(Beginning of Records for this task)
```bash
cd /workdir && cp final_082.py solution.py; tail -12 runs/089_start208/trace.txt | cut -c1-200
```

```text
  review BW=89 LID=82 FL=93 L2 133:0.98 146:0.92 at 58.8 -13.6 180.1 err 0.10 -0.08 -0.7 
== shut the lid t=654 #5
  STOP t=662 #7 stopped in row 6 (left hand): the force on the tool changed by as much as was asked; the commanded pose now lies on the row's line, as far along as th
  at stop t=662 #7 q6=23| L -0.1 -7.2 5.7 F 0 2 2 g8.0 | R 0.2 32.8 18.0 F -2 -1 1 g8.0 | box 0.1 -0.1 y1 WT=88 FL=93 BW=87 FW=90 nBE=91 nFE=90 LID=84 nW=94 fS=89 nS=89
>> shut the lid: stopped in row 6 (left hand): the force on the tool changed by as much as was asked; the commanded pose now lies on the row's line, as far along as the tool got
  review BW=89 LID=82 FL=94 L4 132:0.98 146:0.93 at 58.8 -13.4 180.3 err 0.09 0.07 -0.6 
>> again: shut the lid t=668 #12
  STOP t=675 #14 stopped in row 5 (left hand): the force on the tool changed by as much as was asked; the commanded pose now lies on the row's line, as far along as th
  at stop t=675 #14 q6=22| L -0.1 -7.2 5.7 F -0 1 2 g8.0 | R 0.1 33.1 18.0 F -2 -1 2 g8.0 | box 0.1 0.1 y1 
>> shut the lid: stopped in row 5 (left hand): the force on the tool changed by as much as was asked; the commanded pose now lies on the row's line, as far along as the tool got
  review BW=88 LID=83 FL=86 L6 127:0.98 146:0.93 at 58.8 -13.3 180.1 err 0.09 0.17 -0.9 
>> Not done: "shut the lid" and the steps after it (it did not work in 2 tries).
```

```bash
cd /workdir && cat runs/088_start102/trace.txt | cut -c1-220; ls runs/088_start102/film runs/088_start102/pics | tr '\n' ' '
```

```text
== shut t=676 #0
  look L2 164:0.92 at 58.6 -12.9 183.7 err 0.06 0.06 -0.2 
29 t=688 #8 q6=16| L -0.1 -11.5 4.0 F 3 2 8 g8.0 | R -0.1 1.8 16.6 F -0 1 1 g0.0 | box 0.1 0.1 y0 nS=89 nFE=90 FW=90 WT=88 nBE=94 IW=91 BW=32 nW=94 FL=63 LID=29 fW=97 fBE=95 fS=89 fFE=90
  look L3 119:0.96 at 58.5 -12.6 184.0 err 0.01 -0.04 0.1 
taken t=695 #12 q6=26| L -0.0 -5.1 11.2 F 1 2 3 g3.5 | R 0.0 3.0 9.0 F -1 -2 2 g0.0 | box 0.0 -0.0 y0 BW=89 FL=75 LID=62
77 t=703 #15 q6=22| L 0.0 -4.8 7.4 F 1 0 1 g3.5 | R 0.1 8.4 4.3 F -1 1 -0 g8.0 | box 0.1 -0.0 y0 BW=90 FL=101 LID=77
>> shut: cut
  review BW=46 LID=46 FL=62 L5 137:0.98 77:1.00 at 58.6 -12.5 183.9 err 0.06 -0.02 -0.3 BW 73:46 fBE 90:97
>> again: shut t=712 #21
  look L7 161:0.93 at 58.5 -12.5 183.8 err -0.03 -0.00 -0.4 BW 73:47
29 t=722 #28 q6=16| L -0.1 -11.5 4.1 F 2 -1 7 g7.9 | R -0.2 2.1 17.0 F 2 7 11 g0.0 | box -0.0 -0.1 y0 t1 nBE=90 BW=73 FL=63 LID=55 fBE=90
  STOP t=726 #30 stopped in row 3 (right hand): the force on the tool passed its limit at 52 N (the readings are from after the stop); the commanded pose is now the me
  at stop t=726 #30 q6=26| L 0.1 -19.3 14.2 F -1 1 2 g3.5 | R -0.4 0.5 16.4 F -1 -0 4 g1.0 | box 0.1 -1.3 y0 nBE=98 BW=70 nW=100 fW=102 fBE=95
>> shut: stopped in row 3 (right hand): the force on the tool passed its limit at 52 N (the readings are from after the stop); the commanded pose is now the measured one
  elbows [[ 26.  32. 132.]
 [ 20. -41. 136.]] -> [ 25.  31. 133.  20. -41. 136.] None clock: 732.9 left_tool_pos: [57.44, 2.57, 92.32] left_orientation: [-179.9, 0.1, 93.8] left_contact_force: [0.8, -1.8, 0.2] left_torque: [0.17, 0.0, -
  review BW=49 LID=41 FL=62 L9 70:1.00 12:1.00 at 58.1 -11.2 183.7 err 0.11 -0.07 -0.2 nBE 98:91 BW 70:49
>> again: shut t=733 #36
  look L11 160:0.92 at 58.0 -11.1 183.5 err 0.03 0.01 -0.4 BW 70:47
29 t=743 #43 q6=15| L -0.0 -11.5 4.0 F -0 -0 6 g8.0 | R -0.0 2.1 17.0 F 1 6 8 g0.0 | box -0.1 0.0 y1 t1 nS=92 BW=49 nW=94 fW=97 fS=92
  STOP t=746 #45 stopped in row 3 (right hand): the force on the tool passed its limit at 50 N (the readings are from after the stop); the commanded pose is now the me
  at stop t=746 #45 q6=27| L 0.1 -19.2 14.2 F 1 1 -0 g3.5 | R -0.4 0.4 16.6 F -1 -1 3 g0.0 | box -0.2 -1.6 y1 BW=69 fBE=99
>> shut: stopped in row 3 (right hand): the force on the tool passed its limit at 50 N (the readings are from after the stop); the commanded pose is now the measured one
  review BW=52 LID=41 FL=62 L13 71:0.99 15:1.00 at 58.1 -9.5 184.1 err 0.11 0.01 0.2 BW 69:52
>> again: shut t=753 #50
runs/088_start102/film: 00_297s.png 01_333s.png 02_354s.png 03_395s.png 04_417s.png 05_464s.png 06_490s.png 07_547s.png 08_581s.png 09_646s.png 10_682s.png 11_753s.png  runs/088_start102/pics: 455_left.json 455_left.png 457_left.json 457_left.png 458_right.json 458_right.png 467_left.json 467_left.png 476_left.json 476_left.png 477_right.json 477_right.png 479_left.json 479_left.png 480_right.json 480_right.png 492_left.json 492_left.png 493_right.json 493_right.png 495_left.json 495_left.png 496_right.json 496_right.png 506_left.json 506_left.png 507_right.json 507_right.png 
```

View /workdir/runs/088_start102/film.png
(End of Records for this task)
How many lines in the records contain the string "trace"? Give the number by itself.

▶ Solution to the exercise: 2